Nesse complexo contexto teórico e político vem sendo adotada a expressão étnico-racial para se referir às questões concernentes à população negra brasileira, sobretudo, na educação. Mais do que uma junção dos termos, essa formulação pode ser vista como a tentativa de sair de um impasse e da postura dicotômica entre os conceitos de raça e etnia. Demonstra que, para se compreender a realidade do negro brasileiro, não somente as características físicas e a classificação racial devem ser consideradas, mas também a dimensão simbólica, cultural territorial, mítica, política e identitária. Nesse aspecto, é bom lembrar que nem sempre a forma como a sociedade classifica racialmente uma pessoa corresponde, necessariamente, à forma como ela se vê. O que isso significa? Significa que, para compreendermos as relações étnico-raciais de maneira aprofundada, temos de considerar os processos identitários vividos pelos sujeitos, os quais interferem no modo como esses se veem, identificam-se e falam de si mesmos e do seu pertencimento étnico-racial.
Palavras finais
Por tudo isso é que dizemos que as diferenças, mais do que dados da natureza, são construções sociais, culturais, políticas e identitárias. Aprendemos, desde criança, a olhar, identificar e reconhecer a diversidade cultural e humana. Contudo, como estamos imersos em relações de poder e de dominação política e cultural, nem sempre percebemos que aprendemos a classificar não somente como uma forma de organizar a vida social, mas também como uma maneira de ver as diferenças e as semelhanças de forma hierarquizada e dicotômica: perfeições e imperfeições, beleza e feiúra, inferiores e superiores. Esse olhar e essa forma de racionalidade precisam ser superados.

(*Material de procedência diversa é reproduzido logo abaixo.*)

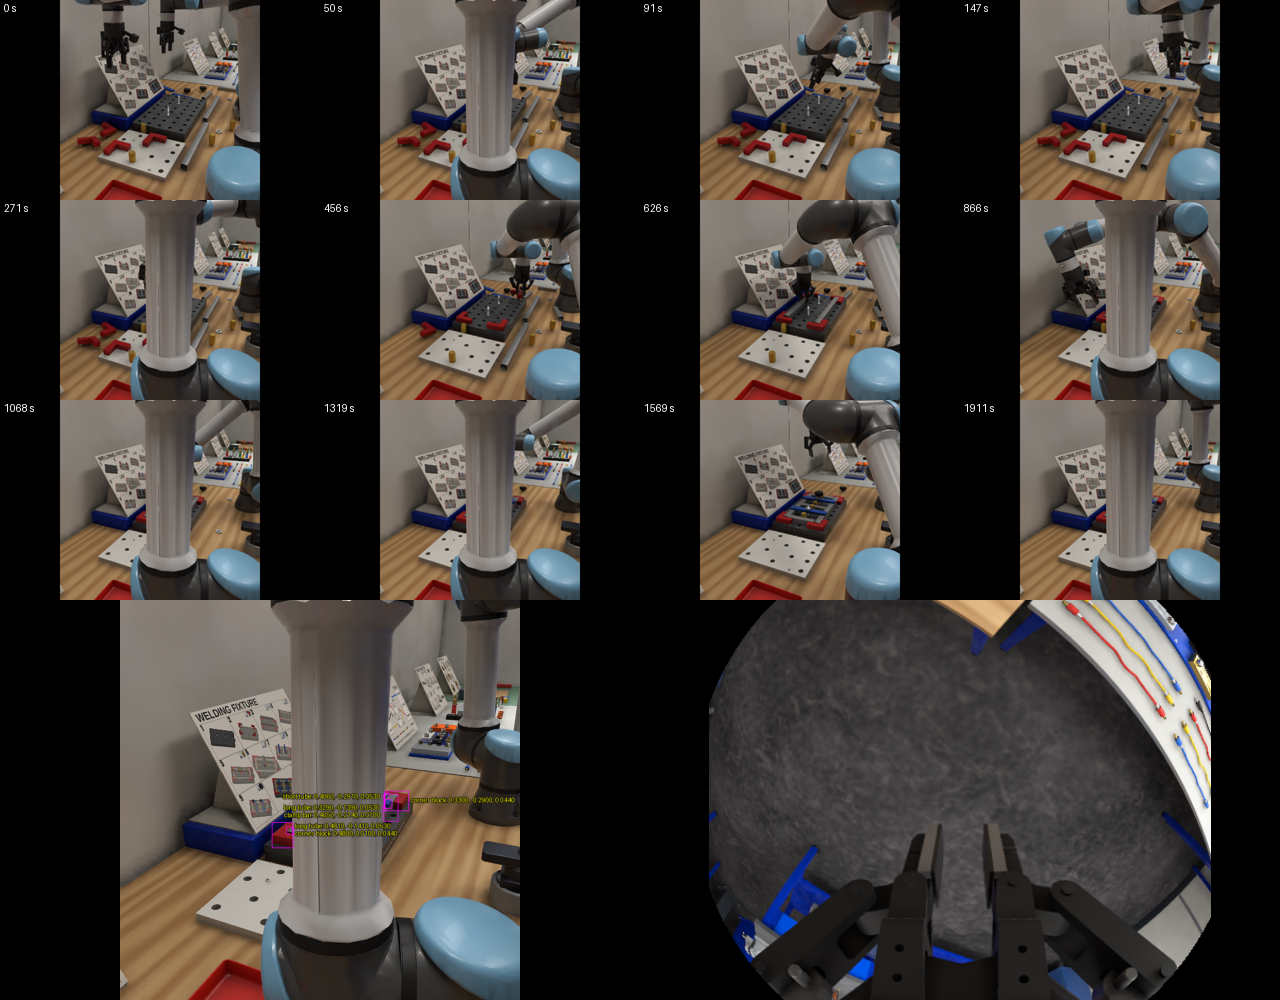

A escola tem papel importante a cumprir nesse debate. E é nesse contexto que se insere a alteração da LDB, ou seja, a Lei nº 10.639/03. Uma das formas de interferir pedagogicamente na construção de uma pedagogia da diversidade e garantir o direito à educação é saber mais sobre a história e a cultura africanas e afro-brasileiras. Esse entendimento poderá nos ajudar a superar opiniões preconceituosas sobre os negros, a África, a diáspora; a denunciar o racismo e a discriminação racial e a implementar ações afirmativas, rompendo com o mito da democracia racial.
Referências
BOBBIO, Norberto et al. Dicionário de política. Brasília: Ed. Universidade de Brasília, 1992.
BRASIL, Plano Nacional das Diretrizes Curriculares Nacionais para a Educação das Relações Étnico-raciais e para o Ensino de História e Cultura Afro-brasileira e Africana. Brasília: SECAD; SEPPIR, jun. 2009.
BRASIL. Diretrizes Curriculares Nacionais para a Educação das Relações Étnico-Raciais e para o Ensino da História Afro-Brasileira e Africana. Brasília: SECAD/ME, 2004.
CASHMORE, Ellis. Dicionário de relações étnicas e raciais. São Paulo: Selo Negro, 2000.
GOMES, Joaquim B. Barbosa. Ação afirmativa & princípio constitucional da igualdade. Rio de Janeiro/São Paulo: Renovar, 2001.
GOMES, Nilma Lino. Alguns termos e conceitos presentes no debate sobre relações raciais no Brasil: uma breve discussão. Educação antirracista: caminhos abertos pela Lei Federal nº 10.639/03. Brasília: MEC/SECAD, 2005. p. 39-62.
GUIMARÃES, Antônio Sérgio Alfredo. Racismo e antirracismo no Brasil. São Paulo: Editora 34, 1999.